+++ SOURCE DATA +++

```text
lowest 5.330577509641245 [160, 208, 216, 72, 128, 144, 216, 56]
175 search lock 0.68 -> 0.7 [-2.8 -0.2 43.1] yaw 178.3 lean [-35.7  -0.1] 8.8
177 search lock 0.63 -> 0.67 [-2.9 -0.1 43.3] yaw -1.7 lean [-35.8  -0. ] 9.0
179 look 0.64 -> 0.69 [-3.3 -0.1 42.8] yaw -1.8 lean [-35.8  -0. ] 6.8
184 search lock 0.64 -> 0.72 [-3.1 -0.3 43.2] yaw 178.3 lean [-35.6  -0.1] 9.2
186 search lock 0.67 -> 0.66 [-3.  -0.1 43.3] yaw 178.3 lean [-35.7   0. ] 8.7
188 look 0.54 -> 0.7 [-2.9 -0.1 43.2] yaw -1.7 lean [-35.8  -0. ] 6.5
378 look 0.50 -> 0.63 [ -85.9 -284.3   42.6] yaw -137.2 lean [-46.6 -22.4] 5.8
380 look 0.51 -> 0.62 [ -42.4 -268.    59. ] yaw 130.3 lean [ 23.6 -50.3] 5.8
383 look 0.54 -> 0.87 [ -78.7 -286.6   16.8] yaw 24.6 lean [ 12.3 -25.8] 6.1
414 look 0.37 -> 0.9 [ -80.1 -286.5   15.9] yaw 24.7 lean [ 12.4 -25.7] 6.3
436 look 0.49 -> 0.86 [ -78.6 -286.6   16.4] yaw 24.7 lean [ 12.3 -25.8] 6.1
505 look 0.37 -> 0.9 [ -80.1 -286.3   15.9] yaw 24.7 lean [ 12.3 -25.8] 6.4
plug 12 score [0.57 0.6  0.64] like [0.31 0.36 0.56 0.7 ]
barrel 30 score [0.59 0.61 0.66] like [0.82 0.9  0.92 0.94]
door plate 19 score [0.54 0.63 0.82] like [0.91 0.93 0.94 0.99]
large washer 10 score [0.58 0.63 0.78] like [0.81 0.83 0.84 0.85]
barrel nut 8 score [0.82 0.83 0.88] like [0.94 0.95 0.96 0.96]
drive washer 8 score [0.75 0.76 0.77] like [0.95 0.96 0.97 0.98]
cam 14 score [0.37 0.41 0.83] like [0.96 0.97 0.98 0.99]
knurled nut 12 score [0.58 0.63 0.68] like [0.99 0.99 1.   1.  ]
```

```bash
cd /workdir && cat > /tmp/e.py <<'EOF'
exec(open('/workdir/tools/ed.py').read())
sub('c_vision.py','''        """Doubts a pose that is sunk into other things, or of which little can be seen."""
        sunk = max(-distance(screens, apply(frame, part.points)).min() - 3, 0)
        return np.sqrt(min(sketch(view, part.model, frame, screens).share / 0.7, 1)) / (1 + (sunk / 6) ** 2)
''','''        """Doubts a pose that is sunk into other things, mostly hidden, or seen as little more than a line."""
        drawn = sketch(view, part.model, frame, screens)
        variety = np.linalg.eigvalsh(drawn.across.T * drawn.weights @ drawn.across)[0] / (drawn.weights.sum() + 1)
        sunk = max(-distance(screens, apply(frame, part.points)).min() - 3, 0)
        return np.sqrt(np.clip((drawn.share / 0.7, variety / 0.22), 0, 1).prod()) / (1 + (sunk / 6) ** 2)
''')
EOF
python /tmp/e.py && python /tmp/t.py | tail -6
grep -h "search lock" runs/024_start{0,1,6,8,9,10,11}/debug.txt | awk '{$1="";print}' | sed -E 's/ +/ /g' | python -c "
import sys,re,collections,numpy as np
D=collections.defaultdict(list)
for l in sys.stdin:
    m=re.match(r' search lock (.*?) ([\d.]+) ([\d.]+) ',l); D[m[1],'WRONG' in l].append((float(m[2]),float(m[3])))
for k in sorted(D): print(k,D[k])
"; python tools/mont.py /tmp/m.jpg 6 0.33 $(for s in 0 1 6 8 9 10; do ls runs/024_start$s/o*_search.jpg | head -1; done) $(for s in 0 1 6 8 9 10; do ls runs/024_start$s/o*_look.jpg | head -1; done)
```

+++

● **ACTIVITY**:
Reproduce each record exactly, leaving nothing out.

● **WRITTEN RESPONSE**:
```text
lowest 5.330577509641245 [160, 208, 216, 72, 128, 144, 216, 56]
175 search lock 0.68 -> 0.7 [-2.8 -0.2 43.1] yaw 178.3 lean [-35.7  -0.1] 8.8
177 search lock 0.63 -> 0.67 [-2.9 -0.1 43.3] yaw -1.7 lean [-35.8  -0. ] 9.0
179 look 0.64 -> 0.69 [-3.3 -0.1 42.8] yaw -1.8 lean [-35.8  -0. ] 6.8
184 search lock 0.64 -> 0.72 [-3.1 -0.3 43.2] yaw 178.3 lean [-35.6  -0.1] 9.2
186 search lock 0.67 -> 0.66 [-3.  -0.1 43.3] yaw 178.3 lean [-35.7   0. ] 8.7
188 look 0.54 -> 0.7 [-2.9 -0.1 43.2] yaw -1.7 lean [-35.8  -0. ] 6.5
378 look 0.50 -> 0.63 [ -85.9 -284.3   42.6] yaw -137.2 lean [-46.6 -22.4] 5.8
380 look 0.51 -> 0.62 [ -42.4 -268.    59. ] yaw 130.3 lean [ 23.6 -50.3] 5.8
383 look 0.54 -> 0.87 [ -78.7 -286.6   16.8] yaw 24.6 lean [ 12.3 -25.8] 6.1
414 look 0.37 -> 0.9 [ -80.1 -286.5   15.9] yaw 24.7 lean [ 12.4 -25.7] 6.3
436 look 0.49 -> 0.86 [ -78.6 -286.6   16.4] yaw 24.7 lean [ 12.3 -25.8] 6.1
505 look 0.37 -> 0.9 [ -80.1 -286.3   15.9] yaw 24.7 lean [ 12.3 -25.8] 6.4
plug 12 score [0.57 0.6  0.64] like [0.31 0.36 0.56 0.7 ]
barrel 30 score [0.59 0.61 0.66] like [0.82 0.9  0.92 0.94]
door plate 19 score [0.54 0.63 0.82] like [0.91 0.93 0.94 0.99]
large washer 10 score [0.58 0.63 0.78] like [0.81 0.83 0.84 0.85]
barrel nut 8 score [0.82 0.83 0.88] like [0.94 0.95 0.96 0.96]
drive washer 8 score [0.75 0.76 0.77] like [0.95 0.96 0.97 0.98]
cam 14 score [0.37 0.41 0.83] like [0.96 0.97 0.98 0.99]
knurled nut 12 score [0.58 0.63 0.68] like [0.99 0.99 1.   1.  ]
```

```bash
cd /workdir && cat > /tmp/e.py <<'EOF'
exec(open('/workdir/tools/ed.py').read())
sub('c_vision.py','''        """Doubts a pose that is sunk into other things, or of which little can be seen."""
        sunk = max(-distance(screens, apply(frame, part.points)).min() - 3, 0)
        return np.sqrt(min(sketch(view, part.model, frame, screens).share / 0.7, 1)) / (1 + (sunk / 6) ** 2)
''','''        """Doubts a pose that is sunk into other things, mostly hidden, or seen as little more than a line."""
        drawn = sketch(view, part.model, frame, screens)
        variety = np.linalg.eigvalsh(drawn.across.T * drawn.weights @ drawn.across)[0] / (drawn.weights.sum() + 1)
        sunk = max(-distance(screens, apply(frame, part.points)).min() - 3, 0)
        return np.sqrt(np.clip((drawn.share / 0.7, variety / 0.22), 0, 1).prod()) / (1 + (sunk / 6) ** 2)
''')
EOF
python /tmp/e.py && python /tmp/t.py | tail -6
grep -h "search lock" runs/024_start{0,1,6,8,9,10,11}/debug.txt | awk '{$1="";print}' | sed -E 's/ +/ /g' | python -c "
import sys,re,collections,numpy as np
D=collections.defaultdict(list)
for l in sys.stdin:
    m=re.match(r' search lock (.*?) ([\d.]+) ([\d.]+) ',l); D[m[1],'WRONG' in l].append((float(m[2]),float(m[3])))
for k in sorted(D): print(k,D[k])
"; python tools/mont.py /tmp/m.jpg 6 0.33 $(for s in 0 1 6 8 9 10; do ls runs/024_start$s/o*_search.jpg | head -1; done) $(for s in 0 1 6 8 9 10; do ls runs/024_start$s/o*_look.jpg | head -1; done)
```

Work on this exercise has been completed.